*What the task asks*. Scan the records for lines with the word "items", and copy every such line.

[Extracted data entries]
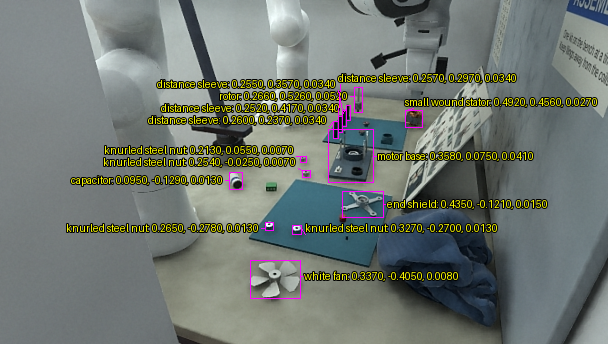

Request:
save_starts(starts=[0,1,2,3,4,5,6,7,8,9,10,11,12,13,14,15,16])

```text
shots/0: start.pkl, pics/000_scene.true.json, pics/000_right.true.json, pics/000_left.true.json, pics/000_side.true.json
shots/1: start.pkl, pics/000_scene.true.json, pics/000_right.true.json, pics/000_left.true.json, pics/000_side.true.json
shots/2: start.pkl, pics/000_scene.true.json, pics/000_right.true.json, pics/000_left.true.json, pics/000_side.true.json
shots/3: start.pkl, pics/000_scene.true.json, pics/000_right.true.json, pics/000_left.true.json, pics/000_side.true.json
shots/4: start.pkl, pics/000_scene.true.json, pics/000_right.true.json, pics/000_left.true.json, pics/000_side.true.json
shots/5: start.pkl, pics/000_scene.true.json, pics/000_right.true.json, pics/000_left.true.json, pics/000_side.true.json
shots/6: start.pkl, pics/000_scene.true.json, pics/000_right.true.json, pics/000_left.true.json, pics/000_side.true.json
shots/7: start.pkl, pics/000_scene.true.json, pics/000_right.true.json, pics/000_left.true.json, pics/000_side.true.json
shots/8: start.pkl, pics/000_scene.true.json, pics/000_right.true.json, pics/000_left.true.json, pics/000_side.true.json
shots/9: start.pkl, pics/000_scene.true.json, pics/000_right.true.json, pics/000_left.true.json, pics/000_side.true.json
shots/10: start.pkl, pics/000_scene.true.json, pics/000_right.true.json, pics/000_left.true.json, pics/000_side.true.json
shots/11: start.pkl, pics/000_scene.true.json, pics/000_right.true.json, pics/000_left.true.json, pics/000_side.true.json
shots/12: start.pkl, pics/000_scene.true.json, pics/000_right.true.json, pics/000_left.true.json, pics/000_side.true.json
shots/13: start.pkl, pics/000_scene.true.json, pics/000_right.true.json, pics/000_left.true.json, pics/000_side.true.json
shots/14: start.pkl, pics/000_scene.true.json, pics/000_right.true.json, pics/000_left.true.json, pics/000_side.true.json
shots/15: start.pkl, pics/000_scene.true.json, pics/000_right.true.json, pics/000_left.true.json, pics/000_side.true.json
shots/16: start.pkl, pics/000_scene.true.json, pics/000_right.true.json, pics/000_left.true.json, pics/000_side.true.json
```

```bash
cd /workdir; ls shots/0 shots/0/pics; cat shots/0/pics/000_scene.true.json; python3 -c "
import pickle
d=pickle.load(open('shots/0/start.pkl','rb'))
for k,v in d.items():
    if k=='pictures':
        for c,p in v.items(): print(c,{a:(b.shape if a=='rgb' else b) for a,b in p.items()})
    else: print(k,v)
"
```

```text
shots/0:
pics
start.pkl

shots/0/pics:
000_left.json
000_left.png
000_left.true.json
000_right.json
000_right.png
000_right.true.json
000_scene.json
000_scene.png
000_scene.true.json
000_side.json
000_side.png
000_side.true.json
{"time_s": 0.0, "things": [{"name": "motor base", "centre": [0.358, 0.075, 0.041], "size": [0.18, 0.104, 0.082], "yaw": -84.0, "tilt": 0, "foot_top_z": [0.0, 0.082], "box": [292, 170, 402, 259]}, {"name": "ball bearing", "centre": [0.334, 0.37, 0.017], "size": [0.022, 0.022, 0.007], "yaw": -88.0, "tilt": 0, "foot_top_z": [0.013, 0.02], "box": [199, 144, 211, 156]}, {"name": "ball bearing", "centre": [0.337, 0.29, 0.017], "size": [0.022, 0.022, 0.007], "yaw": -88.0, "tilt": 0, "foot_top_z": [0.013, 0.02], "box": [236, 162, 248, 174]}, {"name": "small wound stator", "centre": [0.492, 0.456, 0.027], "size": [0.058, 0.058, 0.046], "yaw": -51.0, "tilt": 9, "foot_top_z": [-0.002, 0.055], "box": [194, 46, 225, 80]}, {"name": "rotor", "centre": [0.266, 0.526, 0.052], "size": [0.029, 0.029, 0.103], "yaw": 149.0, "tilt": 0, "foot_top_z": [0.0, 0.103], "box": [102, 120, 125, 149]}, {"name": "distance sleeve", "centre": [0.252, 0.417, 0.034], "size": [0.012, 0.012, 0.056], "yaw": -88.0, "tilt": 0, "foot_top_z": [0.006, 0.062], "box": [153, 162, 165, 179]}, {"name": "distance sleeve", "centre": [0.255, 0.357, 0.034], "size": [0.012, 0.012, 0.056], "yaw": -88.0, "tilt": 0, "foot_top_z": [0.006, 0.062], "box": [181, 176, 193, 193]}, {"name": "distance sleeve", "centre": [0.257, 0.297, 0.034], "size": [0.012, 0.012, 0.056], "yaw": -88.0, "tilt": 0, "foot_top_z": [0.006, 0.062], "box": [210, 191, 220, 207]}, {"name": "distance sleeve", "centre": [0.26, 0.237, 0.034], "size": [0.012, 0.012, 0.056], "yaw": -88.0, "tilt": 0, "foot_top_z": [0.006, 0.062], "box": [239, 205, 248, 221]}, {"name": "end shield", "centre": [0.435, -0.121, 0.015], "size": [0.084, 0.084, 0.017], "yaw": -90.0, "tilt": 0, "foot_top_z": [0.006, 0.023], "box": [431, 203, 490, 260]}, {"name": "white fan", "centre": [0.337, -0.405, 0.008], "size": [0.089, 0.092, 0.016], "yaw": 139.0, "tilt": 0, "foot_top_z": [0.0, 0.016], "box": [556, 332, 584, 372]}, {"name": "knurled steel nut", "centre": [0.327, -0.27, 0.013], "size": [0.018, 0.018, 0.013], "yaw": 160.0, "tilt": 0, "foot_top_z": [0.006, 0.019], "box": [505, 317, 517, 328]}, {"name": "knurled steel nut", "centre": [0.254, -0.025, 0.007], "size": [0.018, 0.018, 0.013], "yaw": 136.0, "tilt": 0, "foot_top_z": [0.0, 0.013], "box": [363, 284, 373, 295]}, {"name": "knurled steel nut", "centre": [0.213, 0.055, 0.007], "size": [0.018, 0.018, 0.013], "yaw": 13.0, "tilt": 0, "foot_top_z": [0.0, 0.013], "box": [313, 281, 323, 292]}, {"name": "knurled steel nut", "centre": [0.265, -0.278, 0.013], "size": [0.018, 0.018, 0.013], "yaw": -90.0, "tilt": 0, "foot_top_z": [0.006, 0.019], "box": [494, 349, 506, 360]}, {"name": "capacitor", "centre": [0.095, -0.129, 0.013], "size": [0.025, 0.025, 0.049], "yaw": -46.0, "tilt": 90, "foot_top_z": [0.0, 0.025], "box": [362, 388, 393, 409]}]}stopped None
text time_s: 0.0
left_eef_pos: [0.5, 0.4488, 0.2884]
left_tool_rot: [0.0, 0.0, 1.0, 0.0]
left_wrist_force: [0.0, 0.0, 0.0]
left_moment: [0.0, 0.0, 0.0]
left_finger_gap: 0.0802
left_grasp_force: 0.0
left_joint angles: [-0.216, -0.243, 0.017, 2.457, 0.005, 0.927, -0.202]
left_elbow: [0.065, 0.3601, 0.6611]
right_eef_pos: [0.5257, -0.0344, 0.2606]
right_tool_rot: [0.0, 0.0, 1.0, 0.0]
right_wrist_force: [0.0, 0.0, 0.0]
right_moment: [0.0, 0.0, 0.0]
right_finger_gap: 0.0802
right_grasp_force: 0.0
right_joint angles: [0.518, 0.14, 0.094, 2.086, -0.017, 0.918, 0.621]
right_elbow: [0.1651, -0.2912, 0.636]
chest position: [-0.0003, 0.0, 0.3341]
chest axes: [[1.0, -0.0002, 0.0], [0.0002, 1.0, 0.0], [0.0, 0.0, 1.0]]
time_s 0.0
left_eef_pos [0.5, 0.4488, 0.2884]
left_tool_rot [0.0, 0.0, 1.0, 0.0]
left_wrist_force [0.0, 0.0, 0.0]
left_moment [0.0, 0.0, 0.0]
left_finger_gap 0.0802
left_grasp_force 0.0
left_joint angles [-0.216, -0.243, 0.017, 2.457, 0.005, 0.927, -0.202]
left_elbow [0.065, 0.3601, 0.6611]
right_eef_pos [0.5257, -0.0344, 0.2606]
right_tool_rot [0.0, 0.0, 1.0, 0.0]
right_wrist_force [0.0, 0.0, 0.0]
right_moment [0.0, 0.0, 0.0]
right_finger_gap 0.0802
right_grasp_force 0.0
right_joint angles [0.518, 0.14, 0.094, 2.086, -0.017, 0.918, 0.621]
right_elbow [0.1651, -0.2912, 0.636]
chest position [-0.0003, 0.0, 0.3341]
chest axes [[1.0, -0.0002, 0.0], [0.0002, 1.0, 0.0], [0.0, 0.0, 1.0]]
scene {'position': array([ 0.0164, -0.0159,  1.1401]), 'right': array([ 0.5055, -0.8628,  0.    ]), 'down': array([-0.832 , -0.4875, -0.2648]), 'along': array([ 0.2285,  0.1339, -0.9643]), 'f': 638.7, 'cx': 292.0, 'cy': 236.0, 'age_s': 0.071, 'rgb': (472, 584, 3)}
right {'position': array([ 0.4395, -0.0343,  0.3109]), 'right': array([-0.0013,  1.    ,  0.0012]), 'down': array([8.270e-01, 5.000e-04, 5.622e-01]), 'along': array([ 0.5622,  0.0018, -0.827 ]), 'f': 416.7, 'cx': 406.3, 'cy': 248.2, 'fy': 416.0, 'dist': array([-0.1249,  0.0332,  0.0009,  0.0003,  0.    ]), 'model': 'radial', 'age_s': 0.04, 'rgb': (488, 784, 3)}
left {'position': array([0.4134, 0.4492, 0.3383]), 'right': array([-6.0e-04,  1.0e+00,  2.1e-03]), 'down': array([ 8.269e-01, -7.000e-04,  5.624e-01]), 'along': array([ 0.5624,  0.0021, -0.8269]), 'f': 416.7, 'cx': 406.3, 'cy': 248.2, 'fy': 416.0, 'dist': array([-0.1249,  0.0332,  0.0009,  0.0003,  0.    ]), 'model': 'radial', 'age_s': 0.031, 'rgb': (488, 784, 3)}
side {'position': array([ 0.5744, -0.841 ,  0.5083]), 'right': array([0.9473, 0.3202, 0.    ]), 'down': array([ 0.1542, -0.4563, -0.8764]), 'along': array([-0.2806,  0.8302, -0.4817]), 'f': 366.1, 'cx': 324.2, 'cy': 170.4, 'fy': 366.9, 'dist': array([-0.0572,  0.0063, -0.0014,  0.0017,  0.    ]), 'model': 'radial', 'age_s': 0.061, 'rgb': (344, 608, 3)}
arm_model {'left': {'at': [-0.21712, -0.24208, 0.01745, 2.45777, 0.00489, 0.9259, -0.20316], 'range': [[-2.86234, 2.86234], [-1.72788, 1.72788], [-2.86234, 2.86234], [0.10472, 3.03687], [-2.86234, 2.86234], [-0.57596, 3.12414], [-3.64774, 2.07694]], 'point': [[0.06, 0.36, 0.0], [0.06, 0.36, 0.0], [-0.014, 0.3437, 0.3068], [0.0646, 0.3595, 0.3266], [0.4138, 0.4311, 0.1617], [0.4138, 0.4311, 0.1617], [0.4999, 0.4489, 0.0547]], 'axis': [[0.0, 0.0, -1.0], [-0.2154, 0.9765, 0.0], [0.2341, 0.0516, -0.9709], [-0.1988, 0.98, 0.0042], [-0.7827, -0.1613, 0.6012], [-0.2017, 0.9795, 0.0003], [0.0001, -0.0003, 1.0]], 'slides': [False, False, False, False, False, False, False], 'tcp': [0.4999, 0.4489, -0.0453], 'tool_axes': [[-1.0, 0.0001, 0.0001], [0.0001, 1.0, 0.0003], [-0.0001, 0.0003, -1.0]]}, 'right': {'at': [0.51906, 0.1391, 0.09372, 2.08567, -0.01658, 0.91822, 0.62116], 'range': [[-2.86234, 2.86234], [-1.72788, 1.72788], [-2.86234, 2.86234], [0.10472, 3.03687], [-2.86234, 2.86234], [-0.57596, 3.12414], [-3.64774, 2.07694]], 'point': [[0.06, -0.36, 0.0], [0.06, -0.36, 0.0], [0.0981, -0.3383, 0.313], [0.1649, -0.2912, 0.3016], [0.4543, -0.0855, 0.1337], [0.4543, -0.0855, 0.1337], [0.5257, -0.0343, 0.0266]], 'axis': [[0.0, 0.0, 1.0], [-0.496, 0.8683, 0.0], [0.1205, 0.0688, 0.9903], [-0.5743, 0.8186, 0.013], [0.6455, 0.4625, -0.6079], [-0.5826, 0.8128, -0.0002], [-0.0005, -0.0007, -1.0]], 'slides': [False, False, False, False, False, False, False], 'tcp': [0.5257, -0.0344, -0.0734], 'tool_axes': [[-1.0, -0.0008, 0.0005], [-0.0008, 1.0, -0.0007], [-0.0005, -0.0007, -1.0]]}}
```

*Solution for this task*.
for k,v in d.items():
        for c,p in v.items(): print(c,{a:(b.shape if a=='rgb' else b) for a,b in p.items()})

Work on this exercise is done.